A reactivação, em 1980, foi sobretudo simbólica, mas desde aí a linha e a própria frota têm sido progressivamente recuperadas, havendo planos para manter o trajecto activo o ano inteiro e não apenas de sexta a domingo durante o Verão, como actualmente sucede. É de novo um meio útil de chegar à praia, numa época em que os transportes públicos voltam a estar de moda. Mas o eléctrico é também e cada vez mais um fim em si, em que o que conta não é tanto chegar, mas a experiência de viver hora e meia (ida e volta) sobre carris, ao mesmo tempo que se assiste ao filme turístico que vai sendo rodado em tempo real sobre a serra de Sintra.
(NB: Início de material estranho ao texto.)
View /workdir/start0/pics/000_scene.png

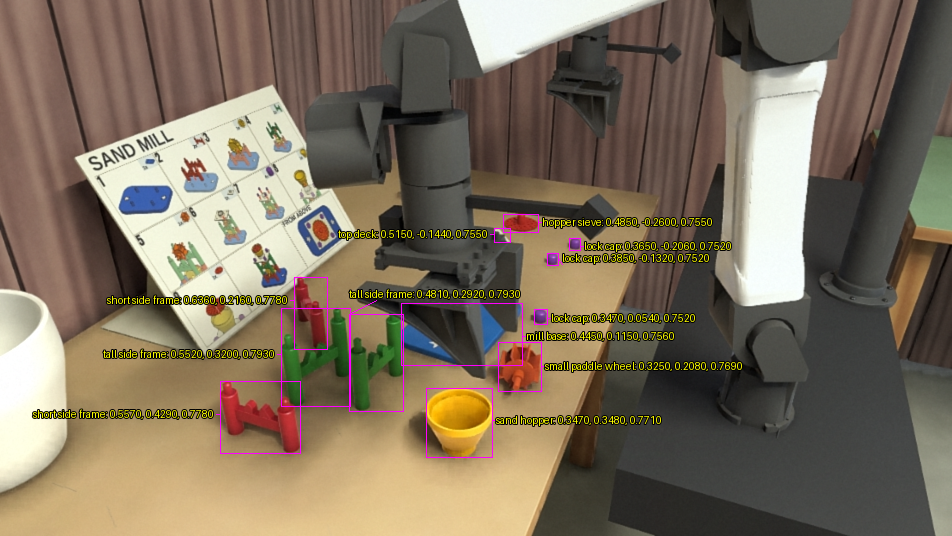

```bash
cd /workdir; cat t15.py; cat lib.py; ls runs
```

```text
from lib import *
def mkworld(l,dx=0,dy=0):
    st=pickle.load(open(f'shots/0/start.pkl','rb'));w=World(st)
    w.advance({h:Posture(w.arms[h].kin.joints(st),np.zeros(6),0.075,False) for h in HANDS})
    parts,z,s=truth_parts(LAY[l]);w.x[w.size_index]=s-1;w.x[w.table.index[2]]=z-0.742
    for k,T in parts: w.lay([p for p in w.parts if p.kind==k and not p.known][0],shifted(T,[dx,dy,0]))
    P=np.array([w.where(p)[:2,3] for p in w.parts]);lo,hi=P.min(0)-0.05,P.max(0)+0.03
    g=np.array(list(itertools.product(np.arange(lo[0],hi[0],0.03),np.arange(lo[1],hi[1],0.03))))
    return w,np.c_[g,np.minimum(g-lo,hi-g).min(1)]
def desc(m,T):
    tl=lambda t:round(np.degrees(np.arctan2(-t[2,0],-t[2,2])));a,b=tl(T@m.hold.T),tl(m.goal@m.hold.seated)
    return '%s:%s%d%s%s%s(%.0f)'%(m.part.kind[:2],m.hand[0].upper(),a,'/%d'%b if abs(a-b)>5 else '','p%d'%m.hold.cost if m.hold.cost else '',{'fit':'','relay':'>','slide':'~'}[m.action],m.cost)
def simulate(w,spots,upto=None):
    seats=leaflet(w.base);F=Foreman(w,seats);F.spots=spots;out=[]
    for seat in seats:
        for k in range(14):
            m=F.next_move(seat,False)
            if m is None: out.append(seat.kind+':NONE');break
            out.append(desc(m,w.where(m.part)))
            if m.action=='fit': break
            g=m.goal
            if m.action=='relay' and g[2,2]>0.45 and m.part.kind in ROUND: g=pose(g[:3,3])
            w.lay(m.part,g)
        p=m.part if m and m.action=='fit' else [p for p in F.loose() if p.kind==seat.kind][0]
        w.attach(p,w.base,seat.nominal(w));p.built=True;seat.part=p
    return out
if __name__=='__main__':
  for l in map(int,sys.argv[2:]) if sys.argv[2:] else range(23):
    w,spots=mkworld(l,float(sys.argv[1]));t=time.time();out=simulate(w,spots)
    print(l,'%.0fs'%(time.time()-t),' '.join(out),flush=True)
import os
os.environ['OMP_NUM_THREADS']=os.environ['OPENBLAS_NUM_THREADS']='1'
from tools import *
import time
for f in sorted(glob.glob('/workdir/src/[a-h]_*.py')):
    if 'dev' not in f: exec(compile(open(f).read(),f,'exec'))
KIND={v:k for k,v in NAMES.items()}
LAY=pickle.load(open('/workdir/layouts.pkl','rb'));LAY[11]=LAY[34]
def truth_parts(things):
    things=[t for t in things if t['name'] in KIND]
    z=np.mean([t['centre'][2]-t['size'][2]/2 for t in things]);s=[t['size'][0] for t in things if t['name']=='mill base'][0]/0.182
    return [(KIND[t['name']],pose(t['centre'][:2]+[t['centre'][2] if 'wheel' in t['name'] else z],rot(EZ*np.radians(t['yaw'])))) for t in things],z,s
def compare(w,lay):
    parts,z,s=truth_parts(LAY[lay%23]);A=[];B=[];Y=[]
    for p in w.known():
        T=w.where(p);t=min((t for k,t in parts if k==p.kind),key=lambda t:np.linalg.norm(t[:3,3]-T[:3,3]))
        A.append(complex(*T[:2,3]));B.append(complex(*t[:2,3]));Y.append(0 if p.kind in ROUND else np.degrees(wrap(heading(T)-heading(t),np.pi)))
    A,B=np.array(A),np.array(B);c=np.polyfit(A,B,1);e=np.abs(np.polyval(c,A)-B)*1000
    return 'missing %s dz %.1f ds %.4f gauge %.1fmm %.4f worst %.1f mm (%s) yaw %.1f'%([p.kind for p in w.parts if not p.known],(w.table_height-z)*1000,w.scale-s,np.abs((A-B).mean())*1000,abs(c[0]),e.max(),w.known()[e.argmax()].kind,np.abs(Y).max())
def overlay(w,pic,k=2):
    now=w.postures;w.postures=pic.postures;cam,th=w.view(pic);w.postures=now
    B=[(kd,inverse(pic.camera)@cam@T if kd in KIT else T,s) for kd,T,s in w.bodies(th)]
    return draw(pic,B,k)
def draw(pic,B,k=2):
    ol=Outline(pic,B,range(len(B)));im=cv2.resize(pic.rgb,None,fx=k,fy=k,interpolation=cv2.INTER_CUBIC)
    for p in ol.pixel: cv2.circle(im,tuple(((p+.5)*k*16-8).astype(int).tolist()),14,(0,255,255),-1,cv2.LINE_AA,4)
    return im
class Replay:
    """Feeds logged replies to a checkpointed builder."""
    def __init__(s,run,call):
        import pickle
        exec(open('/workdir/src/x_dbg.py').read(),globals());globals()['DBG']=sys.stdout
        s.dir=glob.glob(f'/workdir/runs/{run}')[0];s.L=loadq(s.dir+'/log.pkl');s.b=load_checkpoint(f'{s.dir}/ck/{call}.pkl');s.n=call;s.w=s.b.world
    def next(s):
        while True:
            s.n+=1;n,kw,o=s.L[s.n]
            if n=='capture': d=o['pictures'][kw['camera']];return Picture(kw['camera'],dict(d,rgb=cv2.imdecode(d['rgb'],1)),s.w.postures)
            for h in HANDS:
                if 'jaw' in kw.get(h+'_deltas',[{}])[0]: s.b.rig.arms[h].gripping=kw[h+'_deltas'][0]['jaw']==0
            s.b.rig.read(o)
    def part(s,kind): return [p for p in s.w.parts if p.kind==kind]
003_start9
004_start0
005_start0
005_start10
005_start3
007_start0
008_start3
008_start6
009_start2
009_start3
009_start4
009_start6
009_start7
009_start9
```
Valdemar Alves é co-autor (com Júlio Cardoso) do ensaio Eléctrico de Sintra, um percurso centenário e tê-lo como condutor é uma segura mais-valia. Cada estação, cada curva da linha serve de pretexto para rebobinar um pedaço de história do eléctrico e, na verdade, de toda uma cultura do idílio sintrense que tende ou já desapareceu do mapa. Como a esplêndida Quinta do Cosmo, de que há registo desde a Idade Média e chegou a ser uma das principais produtoras do famoso vinho de Colares, mais recentemente retalhada e dividida entre a ruína e a construção de anónimos condomínios fechados. Nem todas as estórias dos eléctricos de Sintra são, porém, deprimentes e uma das mais populares é a de uma fita de cowboys na Colares nos anos 60: parte das rodagens envolviam uma emboscada de índios ao eléctrico, mas ninguém avisou o guardafreio de que iria ser atacado por peles vermelhas, o que o levou a abandonar o eléctrico em pânico.
A serra com outros olhos
A excursão da Ciência Viva corresponde a um emprego alternativo da linha Sintra-Praia das Maçãs, que por um lado vem consagrar e por outro questionar os clichés da paisagem. As três biólogas convertidas em guias estão numa missão em prol da biodiversidade, que passa por enaltecer o valioso mosaico de habitats escalonados entre a serra e o mar.
É o ramalhete excepcional de características mediterrânicas, atlânticas e macaronésicas da vegetação serrana, onde se contam 900 espécies de flora autóctones, dez por cento dos quais são endemismos. Mas são também as 200 espécies de vertebrados, incluindo 33 mamíferos, mais de 160 aves, 12 anfíbios, 20 répteis e nove peixes de água doce. A boa notícia é que todas estas maravilhas naturais ainda se podem divisar no parque de Sintra. A menos boa, ou mesmo alarmante, é que em boa parte dos casos a sua conservação está por um fio.
É o próprio guarda-freio que aponta uma das principais raízes do problema, o tristemente célebre incêndio de 1966. O problema não terá sido tanto o mal, mas a cura então adoptada: a introdução de espécies exóticas, como as acácias, que rapidamente progrediram, pondo em sério risco a flora autóctone. A lembrança do incêndio leva, entretanto, uma das biólogas a pôr em causa alguns dos lugares comuns que fazem a fama de Sintra.
O parque de Monserrate, com as suas 2500 espécies botânicas oriundas dos cinco continentes, é certamente um dos ex-líbris da Sintra romântica. Mas foi justamente a sua conversão em jardim botânico por Francis Cook, em meados do século XIX, que levou à introdução de acácias e doutras espécies exóticas-infestantes na serra de Sintra. Foram, por sinal, também plantadas quase na mesma altura por D. Fernando II no parque da Pena.